Even so, McGovern believed, his footage might have surfaced “if someone had grabbed the ball and run with it but the AEC did not want it released.”
As director Chris Beaver had said, “With the government trying to sell the public on a new civil defense program and Reagan arguing that a nuclear war is survivable, this footage could be awfully bad publicity.”
In the summer of 1984, I made my own pilgrimage to the atomic cities, to walk in the footsteps of Dan McGovern and Herb Sussan, and meet some of the people they filmed in 1946. (The month-long grant was arranged by the current mayor of Hiroshima, Tad Akiba.) By then, the McGovern/ Sussan footage had turned up in several new documentaries. On September 2, 1985, however, Herb Sussan passed away. His final request to his children: Would they scatter his ashes at ground zero in Hiroshima?
In the mid-1990s, researching Hiroshima in America, a book I would write with Robert Jay Lifton, I discovered the deeper context for suppression of the U.S. Army film: it was part of a broad effort to suppress a wide range of material related to the atomic bombings, including photographs, newspaper reports on radiation effects, information about the decision to drop the bomb, even a Hollywood movie.
The 50th anniversary of the bombing drew extensive print and television coverage — and wide use of excerpts from the McGovern/Sussan footage — but no strong shift in American attitudes on the use of the bomb.
Then, in 2003, as adviser to a documentary film, Original Child Bomb, I urged director Carey Schonegevel to draw on the atomic footage as much as possible.
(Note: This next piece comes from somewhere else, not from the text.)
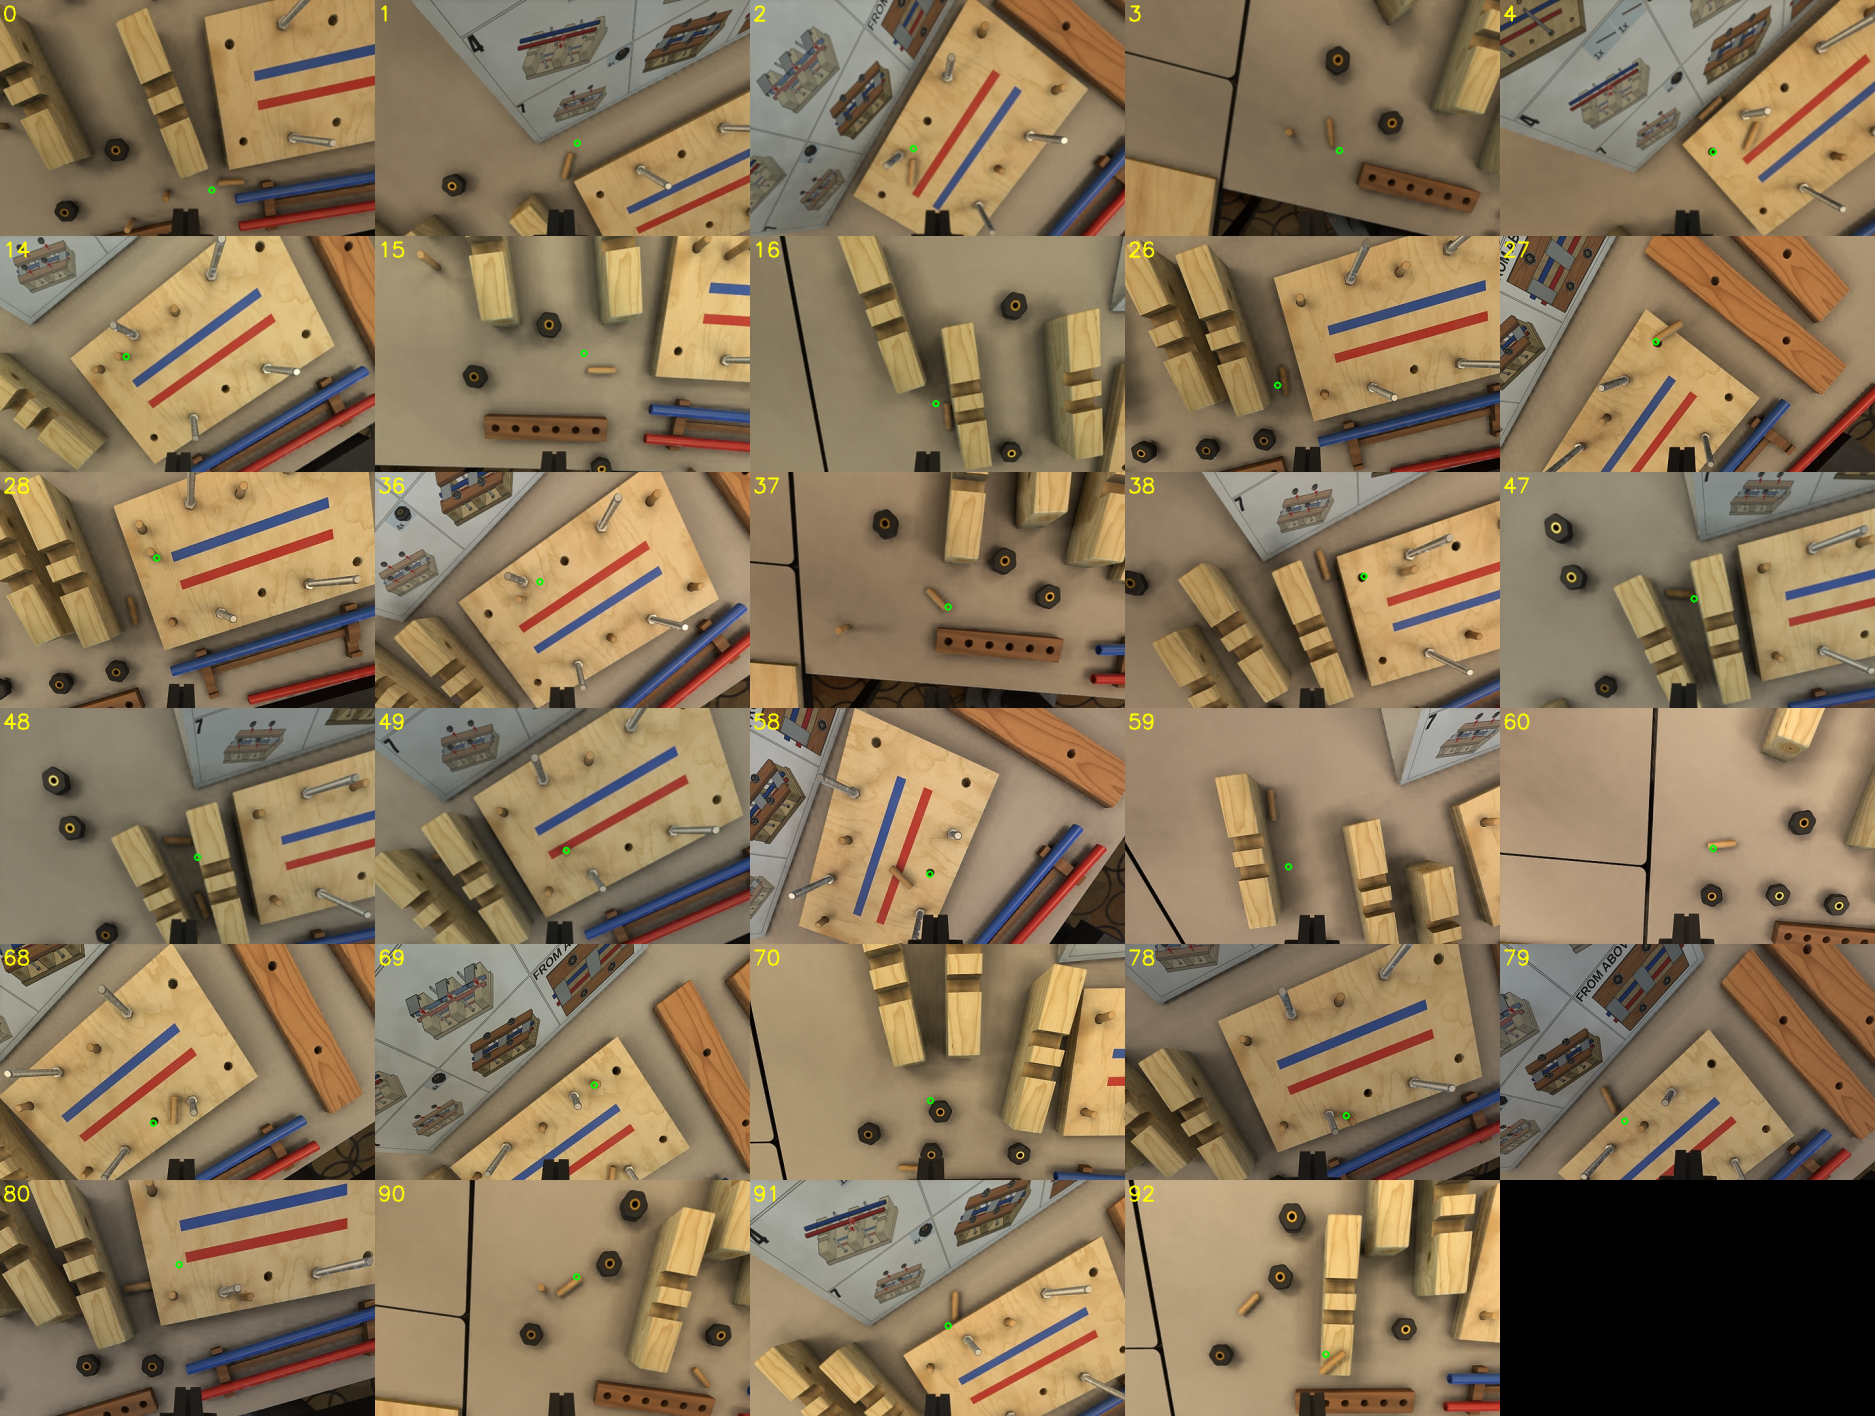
She not only did so but also obtained from McGovern’s son copies of home movies he had shot in Japan while shooting the official film.
Original Child Bomb went on to debut at the 2004 Tribeca Film Festival, win a major documentary award, and debut on the Sundance cable channel. After 60 years at least a small portion of that footage reached part of the American public in the unflinching and powerful form its creators intended. Americans who saw were finally able to fully judge for themselves what McGovern and Sussan were trying to accomplish in shooting the film, why the authorities felt they had to suppress it, and what impact their footage, if widely aired, might have had on the nuclear arms race — and the nuclear proliferation that plagues, and endangers, us today.
Greg Mitchell is the editor of E&P. His latest book is Why Obama Won.